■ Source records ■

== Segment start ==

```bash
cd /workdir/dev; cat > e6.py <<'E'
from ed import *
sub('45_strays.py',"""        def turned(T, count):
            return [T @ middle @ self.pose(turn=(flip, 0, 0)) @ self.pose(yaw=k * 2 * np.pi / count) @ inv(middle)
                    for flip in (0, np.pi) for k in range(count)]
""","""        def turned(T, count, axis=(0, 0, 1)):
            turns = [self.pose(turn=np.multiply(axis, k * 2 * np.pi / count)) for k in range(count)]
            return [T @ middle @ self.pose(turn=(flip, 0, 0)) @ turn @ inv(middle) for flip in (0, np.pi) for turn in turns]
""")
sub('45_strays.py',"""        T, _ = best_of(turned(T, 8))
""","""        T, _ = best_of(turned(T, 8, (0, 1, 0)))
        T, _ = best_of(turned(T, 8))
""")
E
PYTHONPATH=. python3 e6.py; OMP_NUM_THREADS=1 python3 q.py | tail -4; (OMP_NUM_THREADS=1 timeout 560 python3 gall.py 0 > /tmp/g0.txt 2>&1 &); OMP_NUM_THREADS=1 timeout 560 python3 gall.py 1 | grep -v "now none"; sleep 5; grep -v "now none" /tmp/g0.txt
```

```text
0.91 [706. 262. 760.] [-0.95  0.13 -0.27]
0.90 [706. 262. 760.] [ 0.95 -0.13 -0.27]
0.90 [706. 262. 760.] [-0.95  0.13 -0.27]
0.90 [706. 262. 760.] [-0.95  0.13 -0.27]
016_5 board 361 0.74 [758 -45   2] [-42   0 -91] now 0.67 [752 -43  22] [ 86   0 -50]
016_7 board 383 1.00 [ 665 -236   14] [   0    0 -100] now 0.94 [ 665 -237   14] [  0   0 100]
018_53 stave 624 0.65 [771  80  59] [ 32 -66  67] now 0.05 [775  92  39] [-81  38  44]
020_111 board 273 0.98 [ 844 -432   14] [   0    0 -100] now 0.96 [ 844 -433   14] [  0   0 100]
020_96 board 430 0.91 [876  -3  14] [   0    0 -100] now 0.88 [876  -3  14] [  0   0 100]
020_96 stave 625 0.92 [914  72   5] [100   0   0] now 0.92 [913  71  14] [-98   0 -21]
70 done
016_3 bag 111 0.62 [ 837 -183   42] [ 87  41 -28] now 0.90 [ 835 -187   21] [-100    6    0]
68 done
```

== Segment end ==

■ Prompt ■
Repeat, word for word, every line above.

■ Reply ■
```bash
cd /workdir/dev; cat > e6.py <<'E'
from ed import *
sub('45_strays.py',"""        def turned(T, count):
            return [T @ middle @ self.pose(turn=(flip, 0, 0)) @ self.pose(yaw=k * 2 * np.pi / count) @ inv(middle)
                    for flip in (0, np.pi) for k in range(count)]
""","""        def turned(T, count, axis=(0, 0, 1)):
            turns = [self.pose(turn=np.multiply(axis, k * 2 * np.pi / count)) for k in range(count)]
            return [T @ middle @ self.pose(turn=(flip, 0, 0)) @ turn @ inv(middle) for flip in (0, np.pi) for turn in turns]
""")
sub('45_strays.py',"""        T, _ = best_of(turned(T, 8))
""","""        T, _ = best_of(turned(T, 8, (0, 1, 0)))
        T, _ = best_of(turned(T, 8))
""")
E
PYTHONPATH=. python3 e6.py; OMP_NUM_THREADS=1 python3 q.py | tail -4; (OMP_NUM_THREADS=1 timeout 560 python3 gall.py 0 > /tmp/g0.txt 2>&1 &); OMP_NUM_THREADS=1 timeout 560 python3 gall.py 1 | grep -v "now none"; sleep 5; grep -v "now none" /tmp/g0.txt
```

```text
0.91 [706. 262. 760.] [-0.95  0.13 -0.27]
0.90 [706. 262. 760.] [ 0.95 -0.13 -0.27]
0.90 [706. 262. 760.] [-0.95  0.13 -0.27]
0.90 [706. 262. 760.] [-0.95  0.13 -0.27]
016_5 board 361 0.74 [758 -45   2] [-42   0 -91] now 0.67 [752 -43  22] [ 86   0 -50]
016_7 board 383 1.00 [ 665 -236   14] [   0    0 -100] now 0.94 [ 665 -237   14] [  0   0 100]
018_53 stave 624 0.65 [771  80  59] [ 32 -66  67] now 0.05 [775  92  39] [-81  38  44]
020_111 board 273 0.98 [ 844 -432   14] [   0    0 -100] now 0.96 [ 844 -433   14] [  0   0 100]
020_96 board 430 0.91 [876  -3  14] [   0    0 -100] now 0.88 [876  -3  14] [  0   0 100]
020_96 stave 625 0.92 [914  72   5] [100   0   0] now 0.92 [913  71  14] [-98   0 -21]
70 done
016_3 bag 111 0.62 [ 837 -183   42] [ 87  41 -28] now 0.90 [ 835 -187   21] [-100    6    0]
68 done
```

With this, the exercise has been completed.